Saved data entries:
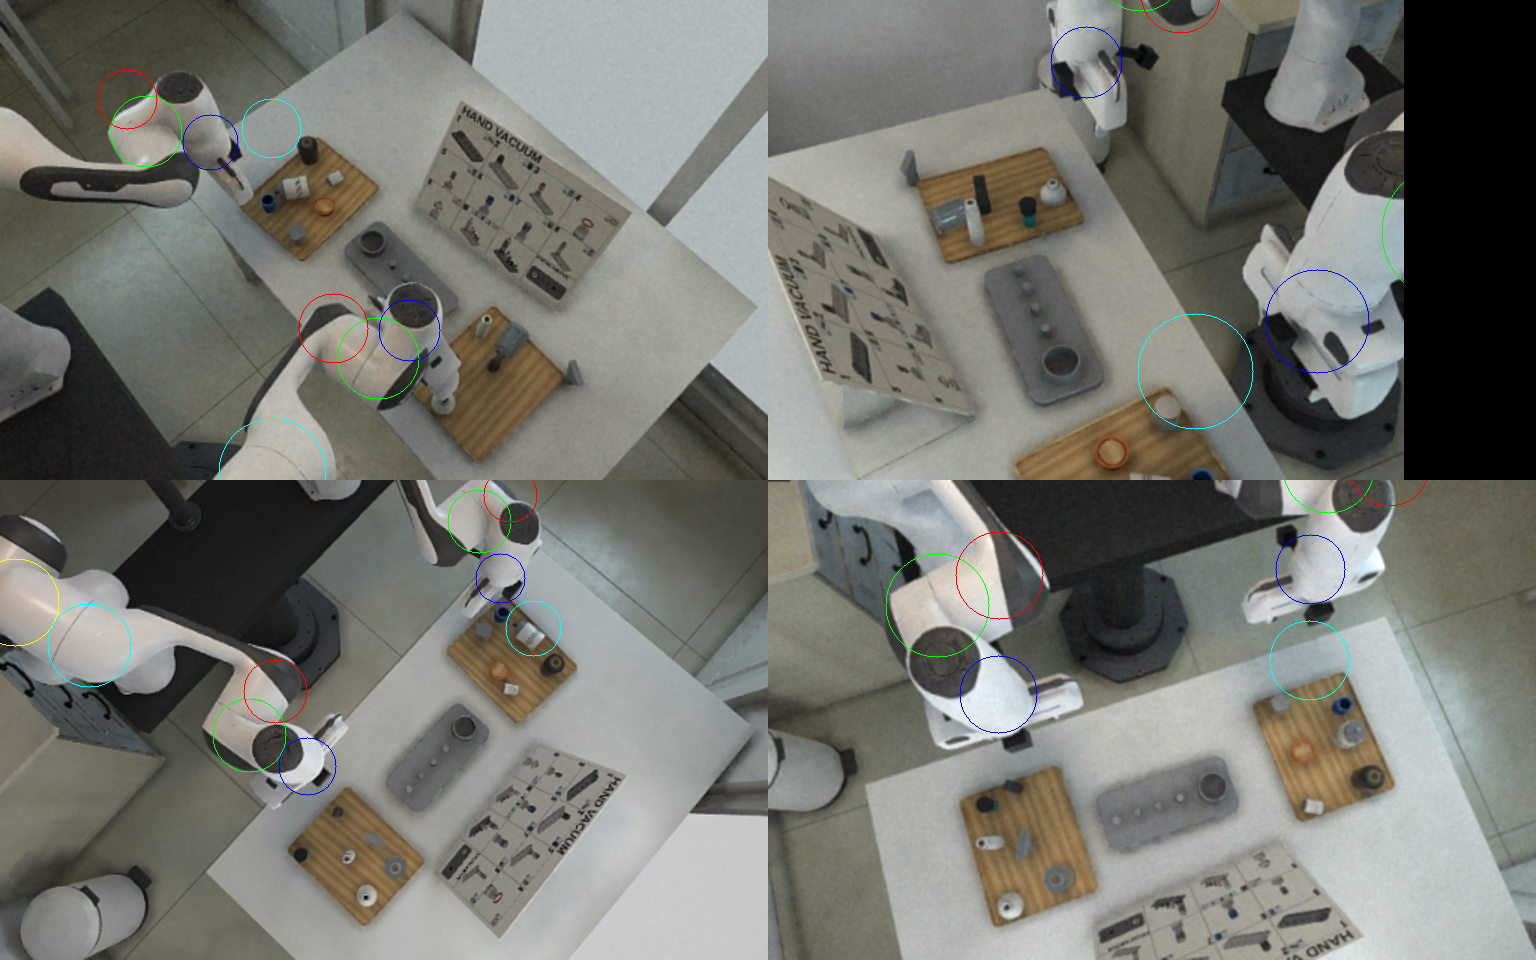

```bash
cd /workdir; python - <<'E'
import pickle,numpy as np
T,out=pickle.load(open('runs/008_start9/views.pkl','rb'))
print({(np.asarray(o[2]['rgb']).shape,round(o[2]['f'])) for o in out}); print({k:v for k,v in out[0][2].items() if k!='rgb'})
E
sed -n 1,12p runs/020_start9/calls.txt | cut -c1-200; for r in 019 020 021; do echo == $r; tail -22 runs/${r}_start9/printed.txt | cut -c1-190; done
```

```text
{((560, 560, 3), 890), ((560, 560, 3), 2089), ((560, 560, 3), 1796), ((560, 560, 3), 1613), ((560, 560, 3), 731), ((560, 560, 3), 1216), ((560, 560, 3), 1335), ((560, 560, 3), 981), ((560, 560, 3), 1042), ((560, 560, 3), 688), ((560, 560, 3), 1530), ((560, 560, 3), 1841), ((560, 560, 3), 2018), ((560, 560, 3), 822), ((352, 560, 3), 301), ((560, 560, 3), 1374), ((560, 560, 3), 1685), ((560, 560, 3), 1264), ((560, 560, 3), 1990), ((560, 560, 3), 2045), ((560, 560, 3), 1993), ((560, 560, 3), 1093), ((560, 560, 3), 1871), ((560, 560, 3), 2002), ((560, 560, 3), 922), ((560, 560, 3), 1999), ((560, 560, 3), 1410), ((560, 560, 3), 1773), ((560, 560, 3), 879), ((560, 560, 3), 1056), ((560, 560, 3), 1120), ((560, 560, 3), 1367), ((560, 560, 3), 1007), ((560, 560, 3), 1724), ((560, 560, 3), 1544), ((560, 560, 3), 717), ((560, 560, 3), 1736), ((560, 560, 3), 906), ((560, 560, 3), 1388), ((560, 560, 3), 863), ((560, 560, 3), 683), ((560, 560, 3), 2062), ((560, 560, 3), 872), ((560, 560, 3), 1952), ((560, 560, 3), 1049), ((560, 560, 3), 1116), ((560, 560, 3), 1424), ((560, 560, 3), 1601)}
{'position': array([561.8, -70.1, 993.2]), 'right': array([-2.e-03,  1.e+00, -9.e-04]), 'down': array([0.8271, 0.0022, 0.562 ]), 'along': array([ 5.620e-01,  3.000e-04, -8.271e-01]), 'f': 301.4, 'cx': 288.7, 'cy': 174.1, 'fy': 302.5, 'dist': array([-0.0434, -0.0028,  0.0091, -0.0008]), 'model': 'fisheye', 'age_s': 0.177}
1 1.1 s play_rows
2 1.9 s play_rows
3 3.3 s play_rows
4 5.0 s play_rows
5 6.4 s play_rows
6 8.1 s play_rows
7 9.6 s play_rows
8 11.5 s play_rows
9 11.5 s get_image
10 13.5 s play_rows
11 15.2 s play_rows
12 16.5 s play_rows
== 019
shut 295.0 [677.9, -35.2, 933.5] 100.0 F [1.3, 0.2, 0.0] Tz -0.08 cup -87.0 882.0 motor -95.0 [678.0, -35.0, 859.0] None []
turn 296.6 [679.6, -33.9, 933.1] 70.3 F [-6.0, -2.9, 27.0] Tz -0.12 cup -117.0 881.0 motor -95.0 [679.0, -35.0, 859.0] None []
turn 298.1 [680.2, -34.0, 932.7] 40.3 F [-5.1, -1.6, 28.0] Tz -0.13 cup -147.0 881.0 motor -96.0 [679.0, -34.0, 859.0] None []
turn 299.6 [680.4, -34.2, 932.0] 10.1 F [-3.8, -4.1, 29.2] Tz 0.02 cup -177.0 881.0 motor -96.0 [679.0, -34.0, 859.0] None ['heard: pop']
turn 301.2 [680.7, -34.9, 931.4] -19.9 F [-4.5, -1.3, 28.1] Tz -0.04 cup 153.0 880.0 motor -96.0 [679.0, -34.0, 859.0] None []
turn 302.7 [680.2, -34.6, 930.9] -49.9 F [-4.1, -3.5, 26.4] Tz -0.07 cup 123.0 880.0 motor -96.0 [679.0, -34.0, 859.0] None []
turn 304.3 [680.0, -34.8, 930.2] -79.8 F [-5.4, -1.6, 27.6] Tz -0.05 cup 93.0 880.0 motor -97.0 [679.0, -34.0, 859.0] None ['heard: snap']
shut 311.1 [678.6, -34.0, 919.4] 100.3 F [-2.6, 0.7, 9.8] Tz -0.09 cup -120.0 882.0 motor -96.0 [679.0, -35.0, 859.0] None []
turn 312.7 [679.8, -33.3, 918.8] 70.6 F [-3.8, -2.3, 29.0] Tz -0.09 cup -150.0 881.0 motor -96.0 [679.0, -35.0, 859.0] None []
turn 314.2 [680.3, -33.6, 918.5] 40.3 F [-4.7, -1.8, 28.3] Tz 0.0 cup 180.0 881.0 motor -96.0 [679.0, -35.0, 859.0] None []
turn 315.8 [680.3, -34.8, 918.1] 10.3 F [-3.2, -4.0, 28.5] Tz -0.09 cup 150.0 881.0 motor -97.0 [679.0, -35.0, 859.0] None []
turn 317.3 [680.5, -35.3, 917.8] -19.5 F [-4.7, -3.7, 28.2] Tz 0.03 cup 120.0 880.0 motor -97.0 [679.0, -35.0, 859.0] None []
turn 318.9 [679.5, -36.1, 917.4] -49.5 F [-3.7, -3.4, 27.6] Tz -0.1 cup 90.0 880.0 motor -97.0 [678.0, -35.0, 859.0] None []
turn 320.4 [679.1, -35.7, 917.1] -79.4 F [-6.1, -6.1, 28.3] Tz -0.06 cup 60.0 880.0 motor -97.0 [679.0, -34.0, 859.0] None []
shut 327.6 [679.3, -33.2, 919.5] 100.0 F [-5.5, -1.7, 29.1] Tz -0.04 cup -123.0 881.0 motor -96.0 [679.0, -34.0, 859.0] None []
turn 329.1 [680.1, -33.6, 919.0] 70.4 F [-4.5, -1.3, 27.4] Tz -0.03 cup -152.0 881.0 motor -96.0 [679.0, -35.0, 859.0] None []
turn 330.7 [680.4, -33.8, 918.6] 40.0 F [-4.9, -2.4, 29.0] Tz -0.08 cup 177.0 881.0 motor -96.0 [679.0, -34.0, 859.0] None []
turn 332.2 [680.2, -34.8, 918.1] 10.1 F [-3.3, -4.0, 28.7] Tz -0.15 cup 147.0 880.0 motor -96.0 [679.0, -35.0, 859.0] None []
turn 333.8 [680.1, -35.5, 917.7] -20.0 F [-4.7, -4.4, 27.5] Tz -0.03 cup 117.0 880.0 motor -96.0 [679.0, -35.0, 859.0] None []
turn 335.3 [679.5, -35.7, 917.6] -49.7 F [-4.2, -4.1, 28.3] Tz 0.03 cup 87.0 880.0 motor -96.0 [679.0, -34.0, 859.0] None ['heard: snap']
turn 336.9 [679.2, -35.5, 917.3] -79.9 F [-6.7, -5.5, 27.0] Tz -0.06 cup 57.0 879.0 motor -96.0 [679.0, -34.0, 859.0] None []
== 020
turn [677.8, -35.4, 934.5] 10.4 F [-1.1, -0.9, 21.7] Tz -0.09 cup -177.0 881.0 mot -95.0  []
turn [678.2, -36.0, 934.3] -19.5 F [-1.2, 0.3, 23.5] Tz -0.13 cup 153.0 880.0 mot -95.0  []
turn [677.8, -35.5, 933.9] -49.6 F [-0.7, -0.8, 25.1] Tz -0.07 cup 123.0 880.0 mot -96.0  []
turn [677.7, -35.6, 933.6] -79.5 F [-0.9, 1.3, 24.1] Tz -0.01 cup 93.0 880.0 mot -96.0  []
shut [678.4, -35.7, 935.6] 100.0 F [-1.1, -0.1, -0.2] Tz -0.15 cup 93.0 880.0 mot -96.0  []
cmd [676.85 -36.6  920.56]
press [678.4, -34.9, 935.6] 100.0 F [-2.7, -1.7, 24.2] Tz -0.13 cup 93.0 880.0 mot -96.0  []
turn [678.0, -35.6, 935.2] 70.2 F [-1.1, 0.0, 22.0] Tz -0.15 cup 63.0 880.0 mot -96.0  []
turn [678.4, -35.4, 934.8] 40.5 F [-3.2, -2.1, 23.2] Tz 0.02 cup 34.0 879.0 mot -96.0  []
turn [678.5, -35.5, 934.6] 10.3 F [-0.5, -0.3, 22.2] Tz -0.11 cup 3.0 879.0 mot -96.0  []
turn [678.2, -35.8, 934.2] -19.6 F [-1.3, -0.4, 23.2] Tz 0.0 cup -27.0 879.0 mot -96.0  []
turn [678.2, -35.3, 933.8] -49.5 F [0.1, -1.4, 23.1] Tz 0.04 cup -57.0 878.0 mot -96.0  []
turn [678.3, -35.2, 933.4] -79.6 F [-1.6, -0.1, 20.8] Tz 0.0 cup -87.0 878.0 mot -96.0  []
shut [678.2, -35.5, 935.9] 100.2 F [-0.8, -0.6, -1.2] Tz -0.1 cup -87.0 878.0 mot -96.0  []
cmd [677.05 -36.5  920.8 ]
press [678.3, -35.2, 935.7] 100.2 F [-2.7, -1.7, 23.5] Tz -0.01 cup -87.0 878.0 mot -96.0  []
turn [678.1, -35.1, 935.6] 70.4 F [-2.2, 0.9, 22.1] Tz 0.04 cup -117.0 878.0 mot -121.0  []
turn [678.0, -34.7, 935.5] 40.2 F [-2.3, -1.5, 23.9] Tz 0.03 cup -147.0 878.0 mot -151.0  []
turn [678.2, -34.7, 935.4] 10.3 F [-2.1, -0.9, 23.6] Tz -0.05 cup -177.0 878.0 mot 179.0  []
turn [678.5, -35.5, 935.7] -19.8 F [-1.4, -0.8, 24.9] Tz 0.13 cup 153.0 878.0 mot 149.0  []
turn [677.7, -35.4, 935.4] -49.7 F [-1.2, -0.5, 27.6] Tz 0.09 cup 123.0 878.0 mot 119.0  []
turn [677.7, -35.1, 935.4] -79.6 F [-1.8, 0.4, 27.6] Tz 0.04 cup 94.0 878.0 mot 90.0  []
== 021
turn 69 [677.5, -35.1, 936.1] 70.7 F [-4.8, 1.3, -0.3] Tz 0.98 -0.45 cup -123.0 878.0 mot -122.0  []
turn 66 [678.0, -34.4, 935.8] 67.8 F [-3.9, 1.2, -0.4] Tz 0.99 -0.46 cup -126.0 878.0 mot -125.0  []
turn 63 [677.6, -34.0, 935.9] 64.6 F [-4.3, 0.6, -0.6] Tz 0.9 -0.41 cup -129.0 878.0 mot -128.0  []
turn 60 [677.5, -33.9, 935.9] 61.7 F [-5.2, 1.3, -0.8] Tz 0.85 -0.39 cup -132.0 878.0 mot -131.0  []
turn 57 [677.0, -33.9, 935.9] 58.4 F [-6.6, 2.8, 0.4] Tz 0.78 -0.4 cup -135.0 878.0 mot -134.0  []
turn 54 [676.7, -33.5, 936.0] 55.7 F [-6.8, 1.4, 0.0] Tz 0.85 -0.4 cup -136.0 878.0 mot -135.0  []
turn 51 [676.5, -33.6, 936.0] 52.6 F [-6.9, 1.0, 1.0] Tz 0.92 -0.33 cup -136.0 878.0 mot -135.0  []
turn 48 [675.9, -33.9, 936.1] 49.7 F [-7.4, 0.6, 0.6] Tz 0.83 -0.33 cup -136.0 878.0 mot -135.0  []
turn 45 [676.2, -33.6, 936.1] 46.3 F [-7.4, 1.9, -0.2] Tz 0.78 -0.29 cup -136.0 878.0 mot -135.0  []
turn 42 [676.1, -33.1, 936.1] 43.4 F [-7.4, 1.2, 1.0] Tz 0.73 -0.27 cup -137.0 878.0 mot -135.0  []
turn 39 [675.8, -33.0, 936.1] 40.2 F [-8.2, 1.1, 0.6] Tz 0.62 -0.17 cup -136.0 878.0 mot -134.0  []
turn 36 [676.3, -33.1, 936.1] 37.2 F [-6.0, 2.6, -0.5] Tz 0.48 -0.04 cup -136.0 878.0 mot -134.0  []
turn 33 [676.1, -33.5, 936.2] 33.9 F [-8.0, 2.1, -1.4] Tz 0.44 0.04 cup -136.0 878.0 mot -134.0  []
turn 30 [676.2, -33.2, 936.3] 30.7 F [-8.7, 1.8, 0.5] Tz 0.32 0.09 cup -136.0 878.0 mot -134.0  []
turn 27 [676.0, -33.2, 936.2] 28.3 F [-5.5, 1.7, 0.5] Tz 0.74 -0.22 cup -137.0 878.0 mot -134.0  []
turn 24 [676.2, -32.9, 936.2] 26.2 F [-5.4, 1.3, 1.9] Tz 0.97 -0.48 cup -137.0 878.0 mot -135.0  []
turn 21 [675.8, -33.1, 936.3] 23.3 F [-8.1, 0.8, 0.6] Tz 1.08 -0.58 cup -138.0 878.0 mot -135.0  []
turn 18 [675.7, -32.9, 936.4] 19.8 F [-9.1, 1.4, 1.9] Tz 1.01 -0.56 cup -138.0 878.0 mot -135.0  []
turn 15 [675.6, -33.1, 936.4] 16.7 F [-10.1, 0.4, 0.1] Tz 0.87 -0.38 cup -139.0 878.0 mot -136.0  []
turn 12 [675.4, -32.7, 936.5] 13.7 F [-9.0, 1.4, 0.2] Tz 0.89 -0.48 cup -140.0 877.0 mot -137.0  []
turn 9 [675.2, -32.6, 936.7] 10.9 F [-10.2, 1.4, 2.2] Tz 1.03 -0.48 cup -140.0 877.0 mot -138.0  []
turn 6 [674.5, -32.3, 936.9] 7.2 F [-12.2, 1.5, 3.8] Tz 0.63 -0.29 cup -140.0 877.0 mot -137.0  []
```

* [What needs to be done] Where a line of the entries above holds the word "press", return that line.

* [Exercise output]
press [678.4, -34.9, 935.6] 100.0 F [-2.7, -1.7, 24.2] Tz -0.13 cup 93.0 880.0 mot -96.0  []
press [678.3, -35.2, 935.7] 100.2 F [-2.7, -1.7, 23.5] Tz -0.01 cup -87.0 878.0 mot -96.0  []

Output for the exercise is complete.